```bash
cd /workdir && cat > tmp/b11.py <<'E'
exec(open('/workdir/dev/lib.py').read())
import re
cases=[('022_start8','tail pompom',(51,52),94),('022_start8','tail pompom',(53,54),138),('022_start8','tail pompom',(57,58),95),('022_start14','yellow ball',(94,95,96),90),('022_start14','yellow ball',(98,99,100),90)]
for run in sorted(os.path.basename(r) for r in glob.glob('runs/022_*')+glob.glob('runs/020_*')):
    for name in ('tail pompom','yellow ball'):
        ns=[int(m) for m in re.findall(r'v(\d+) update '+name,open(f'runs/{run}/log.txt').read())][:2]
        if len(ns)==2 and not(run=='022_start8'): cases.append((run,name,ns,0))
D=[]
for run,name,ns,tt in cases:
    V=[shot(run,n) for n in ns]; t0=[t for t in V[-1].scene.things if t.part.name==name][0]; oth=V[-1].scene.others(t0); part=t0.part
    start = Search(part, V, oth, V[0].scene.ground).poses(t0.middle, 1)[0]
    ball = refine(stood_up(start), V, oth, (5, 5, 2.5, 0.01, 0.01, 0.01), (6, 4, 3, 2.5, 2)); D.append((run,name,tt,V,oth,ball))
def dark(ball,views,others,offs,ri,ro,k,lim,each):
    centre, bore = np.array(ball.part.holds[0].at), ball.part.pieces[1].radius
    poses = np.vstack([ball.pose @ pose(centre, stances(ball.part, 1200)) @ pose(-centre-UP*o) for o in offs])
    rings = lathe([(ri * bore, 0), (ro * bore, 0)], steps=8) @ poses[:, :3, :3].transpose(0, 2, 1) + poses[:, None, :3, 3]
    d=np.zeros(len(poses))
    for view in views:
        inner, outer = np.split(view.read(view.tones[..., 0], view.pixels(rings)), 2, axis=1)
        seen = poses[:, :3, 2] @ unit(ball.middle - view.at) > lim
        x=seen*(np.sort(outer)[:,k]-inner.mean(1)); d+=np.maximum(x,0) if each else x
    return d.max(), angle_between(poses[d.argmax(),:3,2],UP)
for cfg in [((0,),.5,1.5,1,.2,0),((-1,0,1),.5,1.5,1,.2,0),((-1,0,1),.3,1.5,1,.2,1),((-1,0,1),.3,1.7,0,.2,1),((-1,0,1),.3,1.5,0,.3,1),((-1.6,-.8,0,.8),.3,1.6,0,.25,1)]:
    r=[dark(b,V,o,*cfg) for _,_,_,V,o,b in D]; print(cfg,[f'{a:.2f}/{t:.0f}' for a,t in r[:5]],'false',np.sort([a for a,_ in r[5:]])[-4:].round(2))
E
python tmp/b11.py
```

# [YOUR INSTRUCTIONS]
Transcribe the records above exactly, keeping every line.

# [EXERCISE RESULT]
```bash
cd /workdir && cat > tmp/b11.py <<'E'
exec(open('/workdir/dev/lib.py').read())
import re
cases=[('022_start8','tail pompom',(51,52),94),('022_start8','tail pompom',(53,54),138),('022_start8','tail pompom',(57,58),95),('022_start14','yellow ball',(94,95,96),90),('022_start14','yellow ball',(98,99,100),90)]
for run in sorted(os.path.basename(r) for r in glob.glob('runs/022_*')+glob.glob('runs/020_*')):
    for name in ('tail pompom','yellow ball'):
        ns=[int(m) for m in re.findall(r'v(\d+) update '+name,open(f'runs/{run}/log.txt').read())][:2]
        if len(ns)==2 and not(run=='022_start8'): cases.append((run,name,ns,0))
D=[]
for run,name,ns,tt in cases:
    V=[shot(run,n) for n in ns]; t0=[t for t in V[-1].scene.things if t.part.name==name][0]; oth=V[-1].scene.others(t0); part=t0.part
    start = Search(part, V, oth, V[0].scene.ground).poses(t0.middle, 1)[0]
    ball = refine(stood_up(start), V, oth, (5, 5, 2.5, 0.01, 0.01, 0.01), (6, 4, 3, 2.5, 2)); D.append((run,name,tt,V,oth,ball))
def dark(ball,views,others,offs,ri,ro,k,lim,each):
    centre, bore = np.array(ball.part.holds[0].at), ball.part.pieces[1].radius
    poses = np.vstack([ball.pose @ pose(centre, stances(ball.part, 1200)) @ pose(-centre-UP*o) for o in offs])
    rings = lathe([(ri * bore, 0), (ro * bore, 0)], steps=8) @ poses[:, :3, :3].transpose(0, 2, 1) + poses[:, None, :3, 3]
    d=np.zeros(len(poses))
    for view in views:
        inner, outer = np.split(view.read(view.tones[..., 0], view.pixels(rings)), 2, axis=1)
        seen = poses[:, :3, 2] @ unit(ball.middle - view.at) > lim
        x=seen*(np.sort(outer)[:,k]-inner.mean(1)); d+=np.maximum(x,0) if each else x
    return d.max(), angle_between(poses[d.argmax(),:3,2],UP)
for cfg in [((0,),.5,1.5,1,.2,0),((-1,0,1),.5,1.5,1,.2,0),((-1,0,1),.3,1.5,1,.2,1),((-1,0,1),.3,1.7,0,.2,1),((-1,0,1),.3,1.5,0,.3,1),((-1.6,-.8,0,.8),.3,1.6,0,.25,1)]:
    r=[dark(b,V,o,*cfg) for _,_,_,V,o,b in D]; print(cfg,[f'{a:.2f}/{t:.0f}' for a,t in r[:5]],'false',np.sort([a for a,_ in r[5:]])[-4:].round(2))
E
python tmp/b11.py
```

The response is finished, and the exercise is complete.